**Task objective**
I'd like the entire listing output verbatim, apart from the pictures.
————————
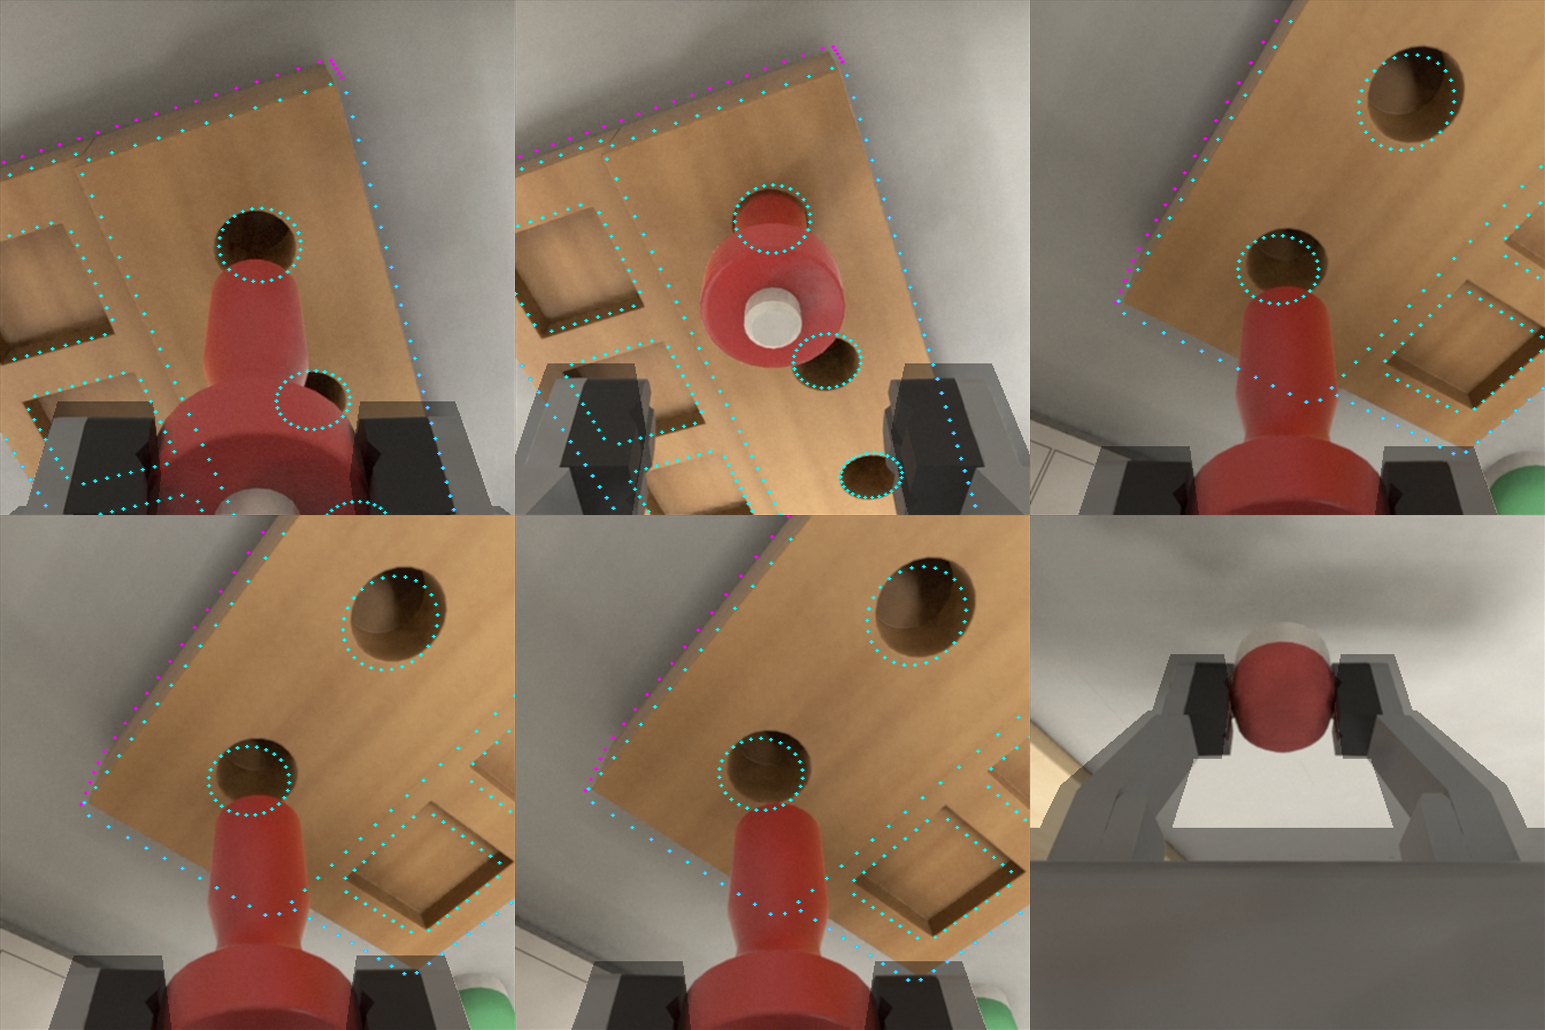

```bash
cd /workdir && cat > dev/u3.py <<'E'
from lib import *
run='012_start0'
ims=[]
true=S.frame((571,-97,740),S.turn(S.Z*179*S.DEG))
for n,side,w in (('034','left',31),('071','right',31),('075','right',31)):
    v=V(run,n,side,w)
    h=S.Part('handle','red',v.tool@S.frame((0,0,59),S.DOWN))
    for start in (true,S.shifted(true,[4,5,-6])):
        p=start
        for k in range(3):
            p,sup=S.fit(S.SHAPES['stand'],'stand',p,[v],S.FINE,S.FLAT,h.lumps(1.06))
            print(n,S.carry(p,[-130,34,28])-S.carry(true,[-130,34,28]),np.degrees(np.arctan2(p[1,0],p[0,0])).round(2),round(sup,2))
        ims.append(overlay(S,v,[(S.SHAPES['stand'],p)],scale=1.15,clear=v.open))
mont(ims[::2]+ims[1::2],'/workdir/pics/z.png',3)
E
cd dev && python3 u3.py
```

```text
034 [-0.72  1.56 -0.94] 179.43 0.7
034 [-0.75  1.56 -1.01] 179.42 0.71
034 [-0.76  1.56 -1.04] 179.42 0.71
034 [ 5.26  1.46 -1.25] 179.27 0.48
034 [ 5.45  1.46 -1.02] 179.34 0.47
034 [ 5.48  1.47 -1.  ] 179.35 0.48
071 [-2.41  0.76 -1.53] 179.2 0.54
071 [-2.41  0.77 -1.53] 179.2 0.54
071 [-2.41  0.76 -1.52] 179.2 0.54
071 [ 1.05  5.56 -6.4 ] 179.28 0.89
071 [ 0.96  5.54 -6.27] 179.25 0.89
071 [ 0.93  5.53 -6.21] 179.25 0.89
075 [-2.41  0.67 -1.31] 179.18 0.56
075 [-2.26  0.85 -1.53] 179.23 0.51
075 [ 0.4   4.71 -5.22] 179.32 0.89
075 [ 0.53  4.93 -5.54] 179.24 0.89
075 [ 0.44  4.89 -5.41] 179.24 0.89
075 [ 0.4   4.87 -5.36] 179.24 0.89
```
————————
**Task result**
```bash
cd /workdir && cat > dev/u3.py <<'E'
from lib import *
run='012_start0'
ims=[]
true=S.frame((571,-97,740),S.turn(S.Z*179*S.DEG))
for n,side,w in (('034','left',31),('071','right',31),('075','right',31)):
    v=V(run,n,side,w)
    h=S.Part('handle','red',v.tool@S.frame((0,0,59),S.DOWN))
    for start in (true,S.shifted(true,[4,5,-6])):
        p=start
        for k in range(3):
            p,sup=S.fit(S.SHAPES['stand'],'stand',p,[v],S.FINE,S.FLAT,h.lumps(1.06))
            print(n,S.carry(p,[-130,34,28])-S.carry(true,[-130,34,28]),np.degrees(np.arctan2(p[1,0],p[0,0])).round(2),round(sup,2))
        ims.append(overlay(S,v,[(S.SHAPES['stand'],p)],scale=1.15,clear=v.open))
mont(ims[::2]+ims[1::2],'/workdir/pics/z.png',3)
E
cd dev && python3 u3.py
```

```text
034 [-0.72  1.56 -0.94] 179.43 0.7
034 [-0.75  1.56 -1.01] 179.42 0.71
034 [-0.76  1.56 -1.04] 179.42 0.71
034 [ 5.26  1.46 -1.25] 179.27 0.48
034 [ 5.45  1.46 -1.02] 179.34 0.47
034 [ 5.48  1.47 -1.  ] 179.35 0.48
071 [-2.41  0.76 -1.53] 179.2 0.54
071 [-2.41  0.77 -1.53] 179.2 0.54
071 [-2.41  0.76 -1.52] 179.2 0.54
071 [ 1.05  5.56 -6.4 ] 179.28 0.89
071 [ 0.96  5.54 -6.27] 179.25 0.89
071 [ 0.93  5.53 -6.21] 179.25 0.89
075 [-2.41  0.67 -1.31] 179.18 0.56
075 [-2.26  0.85 -1.53] 179.23 0.51
075 [ 0.4   4.71 -5.22] 179.32 0.89
075 [ 0.53  4.93 -5.54] 179.24 0.89
075 [ 0.44  4.89 -5.41] 179.24 0.89
075 [ 0.4   4.87 -5.36] 179.24 0.89
```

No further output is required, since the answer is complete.